Leonard put down the letter on the table, and again he covered his face with his hand to hide his emotion, for his feelings overcame him as a sense of the depth and purity of this dead woman’s undying love sank into his heart.

“May I read that letter, Leonard?” asked Juanna in a quiet voice.

“Yes, I suppose so, dear, if you like,” he answered, feeling dully that it was better to make a clean breast of the matter at once, and thus to prevent future misunderstandings.

Juanna took the letter and perused it twice, by which time she knew it as well as she did the Lord’s Prayer, nor did she ever forget a single word of it. Then she handed it back to the lawyer, saying nothing.

“I understand,” said Mr. Turner, breaking in on a silence which he felt to be painful, “that you will be able to produce the necessary proofs of identity within the next few days, and then we can get the will proved in the usual form. Meanwhile, you must want money, which I will take the risk of advancing you,” and he wrote a cheque for a hundred pounds and gave it to Leonard.

Half an hour later Leonard and Juanna were alone in a room at their hotel, but as yet scarcely a word had passed between them since they left the lawyer’s office.

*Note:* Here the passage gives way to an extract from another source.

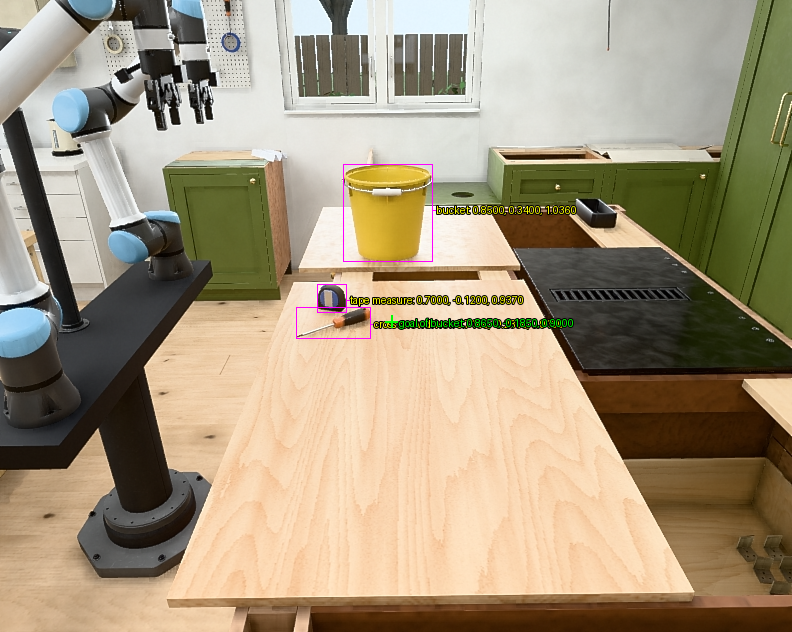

“Don’t you see, Leonard,” his wife said almost fiercely, “it is most amusing, you made a mistake. Your brother’s dying prophecy was like a Delphic oracle—it could be taken two ways, and, of course, you adopted the wrong interpretation. You left Grave Mountain a day too soon. It was by Jane Beach’s help that you were to recover Outram, not by mine,” and she laughed sadly.

“Don’t talk like that, dear,” said Leonard in a sad voice; “it pains me.”

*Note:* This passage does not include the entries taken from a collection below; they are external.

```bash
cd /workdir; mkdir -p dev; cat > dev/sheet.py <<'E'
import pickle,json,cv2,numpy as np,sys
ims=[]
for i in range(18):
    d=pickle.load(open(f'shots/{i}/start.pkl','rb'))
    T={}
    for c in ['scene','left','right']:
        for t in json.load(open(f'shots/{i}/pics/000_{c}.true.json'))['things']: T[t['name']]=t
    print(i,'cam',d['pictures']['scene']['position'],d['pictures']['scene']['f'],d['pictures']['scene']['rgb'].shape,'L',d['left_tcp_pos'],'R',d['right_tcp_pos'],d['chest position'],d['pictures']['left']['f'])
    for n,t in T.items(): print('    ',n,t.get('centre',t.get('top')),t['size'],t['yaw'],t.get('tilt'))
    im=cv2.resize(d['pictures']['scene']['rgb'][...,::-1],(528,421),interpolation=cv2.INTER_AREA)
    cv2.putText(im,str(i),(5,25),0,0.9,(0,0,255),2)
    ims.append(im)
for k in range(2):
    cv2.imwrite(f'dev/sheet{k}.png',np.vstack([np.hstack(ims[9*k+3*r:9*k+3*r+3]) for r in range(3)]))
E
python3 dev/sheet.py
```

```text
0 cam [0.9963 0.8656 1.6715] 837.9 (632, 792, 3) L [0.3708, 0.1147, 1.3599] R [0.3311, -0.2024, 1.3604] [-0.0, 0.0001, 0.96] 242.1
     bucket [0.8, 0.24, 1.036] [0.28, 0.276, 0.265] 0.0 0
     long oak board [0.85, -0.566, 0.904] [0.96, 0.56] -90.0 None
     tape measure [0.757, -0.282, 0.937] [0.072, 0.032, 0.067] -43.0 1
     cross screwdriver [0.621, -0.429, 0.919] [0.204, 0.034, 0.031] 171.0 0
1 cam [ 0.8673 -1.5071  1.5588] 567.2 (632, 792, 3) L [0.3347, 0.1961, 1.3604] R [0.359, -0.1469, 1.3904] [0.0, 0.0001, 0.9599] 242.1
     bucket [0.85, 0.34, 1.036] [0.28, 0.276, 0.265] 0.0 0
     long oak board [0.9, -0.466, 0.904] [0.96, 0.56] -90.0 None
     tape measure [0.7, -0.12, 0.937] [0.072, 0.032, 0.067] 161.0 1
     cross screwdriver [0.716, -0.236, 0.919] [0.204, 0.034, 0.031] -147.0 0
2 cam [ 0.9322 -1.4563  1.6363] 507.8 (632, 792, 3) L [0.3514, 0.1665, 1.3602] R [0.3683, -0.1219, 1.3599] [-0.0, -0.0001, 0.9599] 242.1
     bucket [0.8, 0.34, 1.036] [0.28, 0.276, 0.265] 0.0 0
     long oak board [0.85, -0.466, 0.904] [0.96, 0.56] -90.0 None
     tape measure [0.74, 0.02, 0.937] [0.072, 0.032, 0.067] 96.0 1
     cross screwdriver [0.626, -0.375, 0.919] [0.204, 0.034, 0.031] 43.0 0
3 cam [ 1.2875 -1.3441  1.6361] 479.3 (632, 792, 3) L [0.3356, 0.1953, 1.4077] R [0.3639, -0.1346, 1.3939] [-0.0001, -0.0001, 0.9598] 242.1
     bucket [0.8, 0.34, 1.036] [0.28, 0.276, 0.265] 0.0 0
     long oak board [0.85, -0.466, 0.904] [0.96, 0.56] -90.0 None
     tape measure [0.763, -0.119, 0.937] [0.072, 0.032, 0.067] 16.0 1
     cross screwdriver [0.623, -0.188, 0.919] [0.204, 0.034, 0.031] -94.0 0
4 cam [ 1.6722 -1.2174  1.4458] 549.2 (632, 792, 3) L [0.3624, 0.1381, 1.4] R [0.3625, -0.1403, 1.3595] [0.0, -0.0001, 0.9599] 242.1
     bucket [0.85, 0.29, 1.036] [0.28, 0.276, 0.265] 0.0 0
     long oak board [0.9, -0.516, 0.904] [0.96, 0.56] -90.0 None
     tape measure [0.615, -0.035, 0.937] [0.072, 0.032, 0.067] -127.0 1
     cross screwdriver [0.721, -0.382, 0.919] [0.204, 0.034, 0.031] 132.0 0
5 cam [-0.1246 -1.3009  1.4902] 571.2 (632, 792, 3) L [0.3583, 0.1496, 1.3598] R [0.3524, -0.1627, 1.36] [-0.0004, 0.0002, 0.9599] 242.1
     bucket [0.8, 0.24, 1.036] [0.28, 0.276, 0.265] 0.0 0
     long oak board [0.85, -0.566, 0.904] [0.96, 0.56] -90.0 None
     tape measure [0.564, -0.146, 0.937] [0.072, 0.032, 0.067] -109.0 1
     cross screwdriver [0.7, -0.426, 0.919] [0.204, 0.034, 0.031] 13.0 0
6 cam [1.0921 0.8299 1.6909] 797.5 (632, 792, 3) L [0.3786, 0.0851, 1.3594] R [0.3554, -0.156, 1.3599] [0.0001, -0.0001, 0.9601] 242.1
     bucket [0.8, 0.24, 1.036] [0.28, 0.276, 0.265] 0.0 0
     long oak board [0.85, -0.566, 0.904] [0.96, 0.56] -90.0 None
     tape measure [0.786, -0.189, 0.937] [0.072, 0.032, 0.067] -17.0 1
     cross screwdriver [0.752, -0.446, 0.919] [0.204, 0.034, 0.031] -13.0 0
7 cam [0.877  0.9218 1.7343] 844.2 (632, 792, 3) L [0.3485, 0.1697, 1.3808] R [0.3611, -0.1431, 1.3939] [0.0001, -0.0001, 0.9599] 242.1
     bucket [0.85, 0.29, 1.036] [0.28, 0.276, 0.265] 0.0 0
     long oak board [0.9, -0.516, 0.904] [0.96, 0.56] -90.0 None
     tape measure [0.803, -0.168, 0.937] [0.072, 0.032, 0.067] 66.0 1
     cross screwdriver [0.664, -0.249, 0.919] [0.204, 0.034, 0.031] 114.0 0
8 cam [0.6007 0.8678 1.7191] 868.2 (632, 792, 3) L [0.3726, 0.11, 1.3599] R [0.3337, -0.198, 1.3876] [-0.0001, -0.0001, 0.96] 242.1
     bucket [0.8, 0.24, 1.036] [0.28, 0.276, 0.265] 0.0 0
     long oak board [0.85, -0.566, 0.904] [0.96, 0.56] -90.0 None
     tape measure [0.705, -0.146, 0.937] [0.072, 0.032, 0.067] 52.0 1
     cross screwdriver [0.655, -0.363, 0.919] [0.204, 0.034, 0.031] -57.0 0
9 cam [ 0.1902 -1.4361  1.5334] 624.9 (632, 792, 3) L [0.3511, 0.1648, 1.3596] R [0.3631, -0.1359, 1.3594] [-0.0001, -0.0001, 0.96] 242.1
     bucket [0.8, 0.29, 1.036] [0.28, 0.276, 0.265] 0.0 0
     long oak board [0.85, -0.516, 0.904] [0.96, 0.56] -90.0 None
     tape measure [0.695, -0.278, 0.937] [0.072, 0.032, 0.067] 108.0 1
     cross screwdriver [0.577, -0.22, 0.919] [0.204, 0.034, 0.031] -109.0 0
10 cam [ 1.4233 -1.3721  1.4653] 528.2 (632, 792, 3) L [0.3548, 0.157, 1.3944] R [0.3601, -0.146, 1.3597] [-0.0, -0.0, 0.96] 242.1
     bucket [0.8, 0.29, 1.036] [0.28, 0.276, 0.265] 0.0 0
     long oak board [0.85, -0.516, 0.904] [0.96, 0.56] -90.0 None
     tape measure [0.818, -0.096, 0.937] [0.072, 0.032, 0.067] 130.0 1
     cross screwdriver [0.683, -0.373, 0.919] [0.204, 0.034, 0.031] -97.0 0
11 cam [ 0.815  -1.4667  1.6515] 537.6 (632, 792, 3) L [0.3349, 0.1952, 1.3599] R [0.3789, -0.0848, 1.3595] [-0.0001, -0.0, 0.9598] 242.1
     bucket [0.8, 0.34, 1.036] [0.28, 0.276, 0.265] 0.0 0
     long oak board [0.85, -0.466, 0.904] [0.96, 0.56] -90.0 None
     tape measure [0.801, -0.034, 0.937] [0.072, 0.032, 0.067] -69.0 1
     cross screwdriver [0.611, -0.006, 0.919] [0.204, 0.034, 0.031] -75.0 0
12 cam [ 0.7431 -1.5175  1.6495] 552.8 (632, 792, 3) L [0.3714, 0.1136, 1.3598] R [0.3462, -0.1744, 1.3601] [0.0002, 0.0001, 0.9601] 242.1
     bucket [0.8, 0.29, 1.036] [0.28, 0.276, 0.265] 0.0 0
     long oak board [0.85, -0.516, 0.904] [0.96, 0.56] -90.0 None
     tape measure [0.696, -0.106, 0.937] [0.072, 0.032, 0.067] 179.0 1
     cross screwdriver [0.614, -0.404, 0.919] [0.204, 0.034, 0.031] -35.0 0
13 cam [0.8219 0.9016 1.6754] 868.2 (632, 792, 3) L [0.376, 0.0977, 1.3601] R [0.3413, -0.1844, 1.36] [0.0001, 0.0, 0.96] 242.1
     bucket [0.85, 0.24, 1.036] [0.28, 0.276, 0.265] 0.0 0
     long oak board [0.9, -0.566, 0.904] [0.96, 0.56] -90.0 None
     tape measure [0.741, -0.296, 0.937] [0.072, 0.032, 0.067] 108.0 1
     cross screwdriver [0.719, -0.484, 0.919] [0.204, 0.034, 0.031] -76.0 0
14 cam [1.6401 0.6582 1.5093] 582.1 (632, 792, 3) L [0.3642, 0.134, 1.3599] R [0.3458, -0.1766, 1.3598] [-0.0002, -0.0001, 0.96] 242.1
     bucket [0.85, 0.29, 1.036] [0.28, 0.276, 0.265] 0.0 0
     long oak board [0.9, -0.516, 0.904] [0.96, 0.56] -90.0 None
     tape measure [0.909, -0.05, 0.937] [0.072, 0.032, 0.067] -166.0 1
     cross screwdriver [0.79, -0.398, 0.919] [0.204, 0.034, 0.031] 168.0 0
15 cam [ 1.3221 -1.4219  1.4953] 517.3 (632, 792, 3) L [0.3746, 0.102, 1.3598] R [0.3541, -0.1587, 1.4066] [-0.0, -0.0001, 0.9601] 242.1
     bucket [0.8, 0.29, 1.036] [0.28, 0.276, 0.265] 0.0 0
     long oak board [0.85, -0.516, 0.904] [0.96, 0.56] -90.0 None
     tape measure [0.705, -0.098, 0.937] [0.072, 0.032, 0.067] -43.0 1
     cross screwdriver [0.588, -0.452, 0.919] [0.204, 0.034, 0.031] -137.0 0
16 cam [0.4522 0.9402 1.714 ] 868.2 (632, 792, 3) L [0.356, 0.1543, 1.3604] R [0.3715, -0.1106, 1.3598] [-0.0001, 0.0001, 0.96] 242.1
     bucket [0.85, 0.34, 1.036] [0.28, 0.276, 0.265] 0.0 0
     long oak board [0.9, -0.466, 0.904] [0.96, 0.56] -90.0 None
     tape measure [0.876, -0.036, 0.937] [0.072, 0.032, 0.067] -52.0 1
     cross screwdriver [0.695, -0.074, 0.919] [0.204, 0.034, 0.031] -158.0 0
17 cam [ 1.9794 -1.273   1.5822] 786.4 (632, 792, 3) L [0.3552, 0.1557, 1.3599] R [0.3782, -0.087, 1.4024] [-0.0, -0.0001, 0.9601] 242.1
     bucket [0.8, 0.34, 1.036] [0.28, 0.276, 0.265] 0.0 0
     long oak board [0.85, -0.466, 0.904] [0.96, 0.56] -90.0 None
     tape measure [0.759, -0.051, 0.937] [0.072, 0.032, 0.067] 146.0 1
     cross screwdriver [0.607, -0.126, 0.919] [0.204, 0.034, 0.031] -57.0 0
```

“How else am I to talk after reading that letter?” she answered, “for what woman can hold her own against a dead rival? Now also I must be indebted to her bounty all my days. Oh! if I had not lost the jewels—if only I had not lost the jewels!”

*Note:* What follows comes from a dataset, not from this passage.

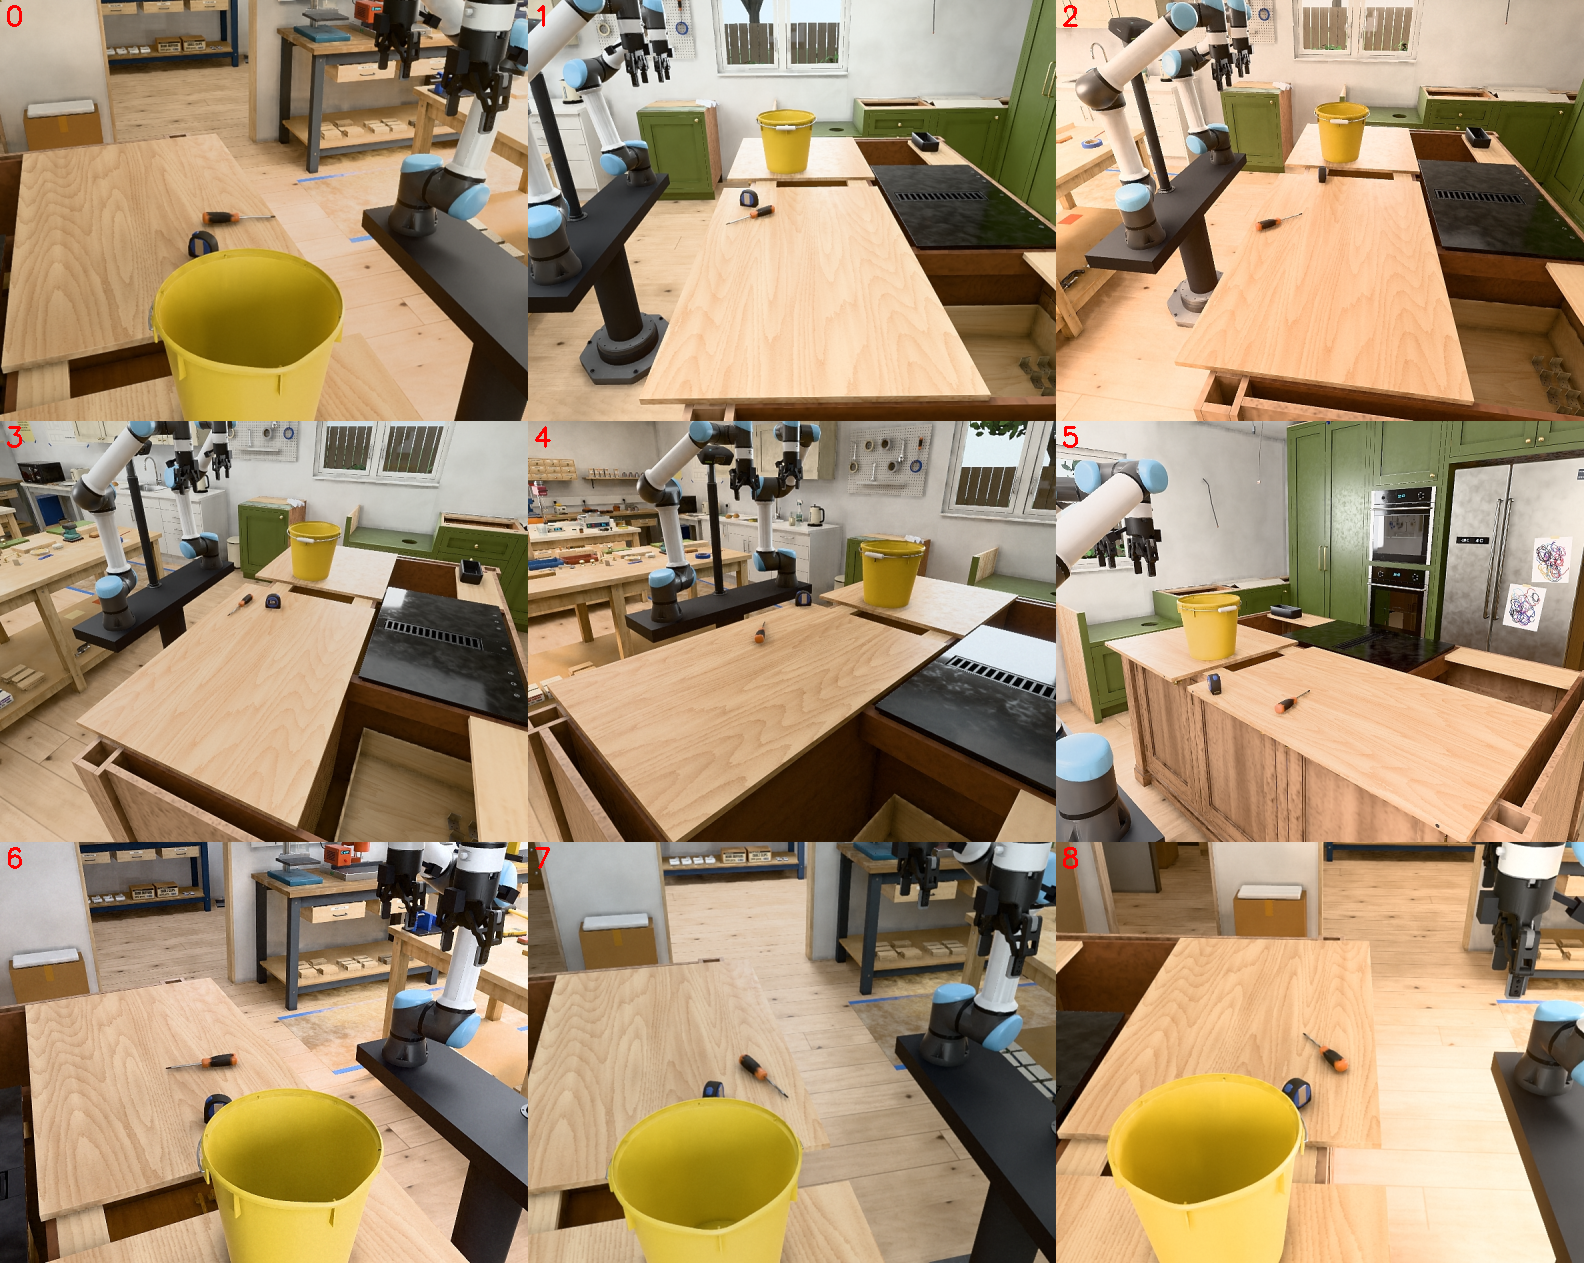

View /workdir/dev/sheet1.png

History does not relate how Leonard dealt with this unexpected and yet natural situation.

A week had passed and Leonard, with Juanna at his side, found himself once more in the great hall at Outram, where, on a bygone night, many years ago, he and his dead brother had sworn their oath. All was the same, for in this hall nothing had been changed—Jane had seen to that. There chained to its stand was the Bible, upon which they had registered their vow; there were the pictures of his ancestors gazing down calmly upon him, as though they cared little for the story of his struggles and of his strange triumph over fortune “by the help of a woman.” There was the painted window, with its blazoned coats of arms and its proud mottoes—“For Heart, Home, and Honour,” and “Per ardua ad astra.” He had won the heart and home, and he had kept his honour and his oath. He had endured the toils and dangers and the crown of stars was his.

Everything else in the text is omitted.